2.De gronden van de beslissing

2.1
Priogen c.s. hebben ter ondersteuning van hun verzoek aangevoerd dat het in het belang van Priogen c.s. is dat de ontvangers waar nodig onderling kunnen overleggen over de inhoud van het conceptonderzoeksverslag, hetgeen dienstig kan zijn bij het bereiken van een minnelijke regeling.
2.2
De voorzitter van de Ondernemingskamer overweegt als volgt.
2.3
De onderzoeker heeft het conceptonderzoeksverslag aan de ontvangers voorgelegd en hen in de gelegenheid gesteld opmerkingen te maken ten aanzien van wezenlijke bevindingen die op henzelf betrekking hebben. Artikel 2:351 lid 4 BW verbiedt een ieder die kennisneemt van een conceptonderzoeksverslag over de inhoud of delen daarvan mededelingen te doen, zodat het de ontvangers niet vrijstaat onderling te overleggen over de inhoud van het conceptonderzoekverslag.
2.4
De wet vermeldt niet dat een machtingsverzoek kan worden gedaan ten aanzien van het conceptonderzoeksverslag.
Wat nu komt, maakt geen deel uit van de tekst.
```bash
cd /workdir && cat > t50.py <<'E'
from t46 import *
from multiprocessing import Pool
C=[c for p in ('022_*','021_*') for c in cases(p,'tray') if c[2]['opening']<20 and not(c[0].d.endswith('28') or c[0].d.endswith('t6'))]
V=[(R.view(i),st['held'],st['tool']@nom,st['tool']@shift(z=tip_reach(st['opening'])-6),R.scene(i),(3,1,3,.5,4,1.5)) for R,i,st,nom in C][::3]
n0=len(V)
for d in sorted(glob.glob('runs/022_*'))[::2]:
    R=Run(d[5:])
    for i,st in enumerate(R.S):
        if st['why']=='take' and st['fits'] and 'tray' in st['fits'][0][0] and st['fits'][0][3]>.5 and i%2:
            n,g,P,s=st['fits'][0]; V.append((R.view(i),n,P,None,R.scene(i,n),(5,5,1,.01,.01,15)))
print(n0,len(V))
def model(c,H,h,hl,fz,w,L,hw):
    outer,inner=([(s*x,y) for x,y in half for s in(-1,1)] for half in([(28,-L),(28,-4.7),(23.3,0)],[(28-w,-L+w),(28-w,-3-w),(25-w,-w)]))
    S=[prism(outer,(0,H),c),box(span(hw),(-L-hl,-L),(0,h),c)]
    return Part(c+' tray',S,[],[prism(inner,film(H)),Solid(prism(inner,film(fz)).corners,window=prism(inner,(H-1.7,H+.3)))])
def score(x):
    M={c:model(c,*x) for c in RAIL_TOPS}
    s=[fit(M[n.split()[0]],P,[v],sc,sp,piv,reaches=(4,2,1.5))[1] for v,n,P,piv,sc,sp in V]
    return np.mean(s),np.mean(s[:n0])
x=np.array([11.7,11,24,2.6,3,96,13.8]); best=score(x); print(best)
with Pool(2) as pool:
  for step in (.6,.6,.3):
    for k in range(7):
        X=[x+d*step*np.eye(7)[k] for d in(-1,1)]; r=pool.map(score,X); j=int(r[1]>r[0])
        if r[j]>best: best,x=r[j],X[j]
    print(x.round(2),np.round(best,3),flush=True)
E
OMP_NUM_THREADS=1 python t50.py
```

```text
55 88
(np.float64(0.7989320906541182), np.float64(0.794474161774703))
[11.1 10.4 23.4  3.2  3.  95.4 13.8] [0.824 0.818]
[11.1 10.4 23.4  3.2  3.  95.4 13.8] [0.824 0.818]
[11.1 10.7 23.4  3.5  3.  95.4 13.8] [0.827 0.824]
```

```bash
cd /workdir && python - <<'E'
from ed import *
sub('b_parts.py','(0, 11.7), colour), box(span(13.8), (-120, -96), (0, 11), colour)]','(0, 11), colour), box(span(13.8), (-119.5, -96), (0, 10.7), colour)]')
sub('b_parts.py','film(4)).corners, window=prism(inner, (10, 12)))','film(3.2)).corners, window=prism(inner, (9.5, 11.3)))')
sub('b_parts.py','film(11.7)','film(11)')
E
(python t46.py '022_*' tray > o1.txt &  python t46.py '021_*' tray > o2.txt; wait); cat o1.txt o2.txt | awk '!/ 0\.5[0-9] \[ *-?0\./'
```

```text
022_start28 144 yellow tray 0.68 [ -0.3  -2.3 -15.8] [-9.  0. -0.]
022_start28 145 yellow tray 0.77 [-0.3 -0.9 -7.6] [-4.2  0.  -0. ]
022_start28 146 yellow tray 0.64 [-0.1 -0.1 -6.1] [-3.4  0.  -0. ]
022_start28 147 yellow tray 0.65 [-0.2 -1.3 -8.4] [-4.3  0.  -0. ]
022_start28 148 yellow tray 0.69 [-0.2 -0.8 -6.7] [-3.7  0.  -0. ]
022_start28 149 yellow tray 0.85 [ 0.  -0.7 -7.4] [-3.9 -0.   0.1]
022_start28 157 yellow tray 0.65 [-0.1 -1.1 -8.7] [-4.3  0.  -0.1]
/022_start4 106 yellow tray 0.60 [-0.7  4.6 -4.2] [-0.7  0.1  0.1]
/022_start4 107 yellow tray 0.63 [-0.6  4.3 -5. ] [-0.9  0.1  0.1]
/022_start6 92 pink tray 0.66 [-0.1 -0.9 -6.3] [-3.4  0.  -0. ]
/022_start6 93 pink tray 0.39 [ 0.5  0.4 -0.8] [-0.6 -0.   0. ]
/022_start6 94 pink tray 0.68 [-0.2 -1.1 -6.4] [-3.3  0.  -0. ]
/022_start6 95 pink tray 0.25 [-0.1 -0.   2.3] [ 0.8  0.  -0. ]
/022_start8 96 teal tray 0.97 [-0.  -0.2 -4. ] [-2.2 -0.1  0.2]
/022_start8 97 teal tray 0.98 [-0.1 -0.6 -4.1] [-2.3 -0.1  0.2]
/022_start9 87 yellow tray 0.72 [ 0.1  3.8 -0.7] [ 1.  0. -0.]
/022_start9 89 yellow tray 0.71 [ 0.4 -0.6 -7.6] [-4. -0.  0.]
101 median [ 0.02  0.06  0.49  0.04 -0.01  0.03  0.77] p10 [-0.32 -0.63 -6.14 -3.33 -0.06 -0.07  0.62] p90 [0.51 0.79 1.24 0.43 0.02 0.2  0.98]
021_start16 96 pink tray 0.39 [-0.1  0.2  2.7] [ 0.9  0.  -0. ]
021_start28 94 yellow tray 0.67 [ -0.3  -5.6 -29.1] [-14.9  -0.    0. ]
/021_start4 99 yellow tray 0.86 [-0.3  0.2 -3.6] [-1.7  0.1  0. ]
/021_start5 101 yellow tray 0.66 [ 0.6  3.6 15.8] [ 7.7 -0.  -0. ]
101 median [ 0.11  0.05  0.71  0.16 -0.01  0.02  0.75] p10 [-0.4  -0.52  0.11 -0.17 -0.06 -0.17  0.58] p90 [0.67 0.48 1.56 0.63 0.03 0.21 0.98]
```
In zijn beschikking van 13 februari 2020, ECLI:NL:GHAMS:2018:1068 heeft de voorzitter van de Ondernemingskamer reeds overwogen dat ruimte bestaat voor analoge toepassing van het machtigingsverzoek van artikel 2:353 lid 3 BW op een conceptonderzoeksverslag, zij het dat die ruimte beperkt is doordat de in aanmerking te nemen belangen anders zijn dan de belangen bij een machtigingsverzoek dat ziet op een reeds gedeponeerd onderzoeksverslag. In dat laatste geval wordt met de vertrouwelijkheid het belang van de vennootschap gediend. Indien een machtigingsverzoek betrekking heeft op een conceptonderzoeksverslag ten aanzien waarvan betrokkenen nog in de gelegenheid zijn commentaar te leveren, zoals in het onderhavige geval, dan dient het in artikel 2:351 lid 4 BW neergelegde verbod mededelingen te doen uit het inhoud van het concept of delen daarvan niet alleen ter bescherming van de rechtspersoon, maar ook van de personen ten aanzien van wie in het conceptonderzoeksverslag wezenlijke bevindingen zijn opgenomen en van de onderzoeker die de zorgvuldigheid van het onderzoek dient te bewaken.
2.5
Priogen c.s. hebben toegelicht dat overleg tussen de ontvangers over het conceptonderzoeksverslag in het belang van de vennootschappen is en dat het overleg dienstig kan zijn bij het bereiken van een minnelijke regeling. Daaruit volgt dat het machtigingsverzoek voldoende verband houdt met de doeleinden van het enquêterecht, in het bijzonder het herstel van gezonde verhoudingen. Zowel partijen als de onderzoeker hebben tegen het verzoek geen bezwaar gemaakt. Bovendien geldt dat het machtigingsverzoek uitsluitend ziet op – kort gezegd – mondeling of schriftelijk overleg tussen de ontvangers onderling. Nu de ontvangers allen reeds kennis hebben kunnen nemen van de inhoud van het conceptonderzoeksverslag bestaat er geen redelijk belang dat zich tegen toewijzing van het verzoek verzet. De voorzitter van de Ondernemingskamer zal het machtigingsverzoek toewijzen, met dien verstande dat hij de machtiging voor wat betreft Enerfund B.V. en Lamaro Holding B.V. zal beperken tot de statutair bestuurders van die vennootschappen, zijnde [D] respectievelijk [E] .

3.De beslissing

De voorzitter van de Ondernemingskamer:
machtigt (i) mr. T.J.M. Lenders, (ii) [D] , (iii) [E] , (iv) [A] , (v) [B] en (vi) [C] om in gesprekken met en in schriftelijke stukken gericht aan – uitsluitend – (i) mr. T.J.M. Lenders, (ii) [D] , (iii) [E] , (iv) [A] , (v) [B] en (vi) [C] over de inhoud van het concept-onderzoeksverslag mededelingen te doen, welke machtiging zal gelden tot en met de dag waarop het definitieve onderzoeksverslag ter griffie wordt gedeponeerd;
verklaart deze beschikking uitvoerbaar bij voorraad.
Deze beschikking is gegeven door mr. G.C. Makkink, voorzitter, in tegenwoordigheid van mr. B.J. Blok, griffier, en in het openbaar uitgesproken op 13 november 2020.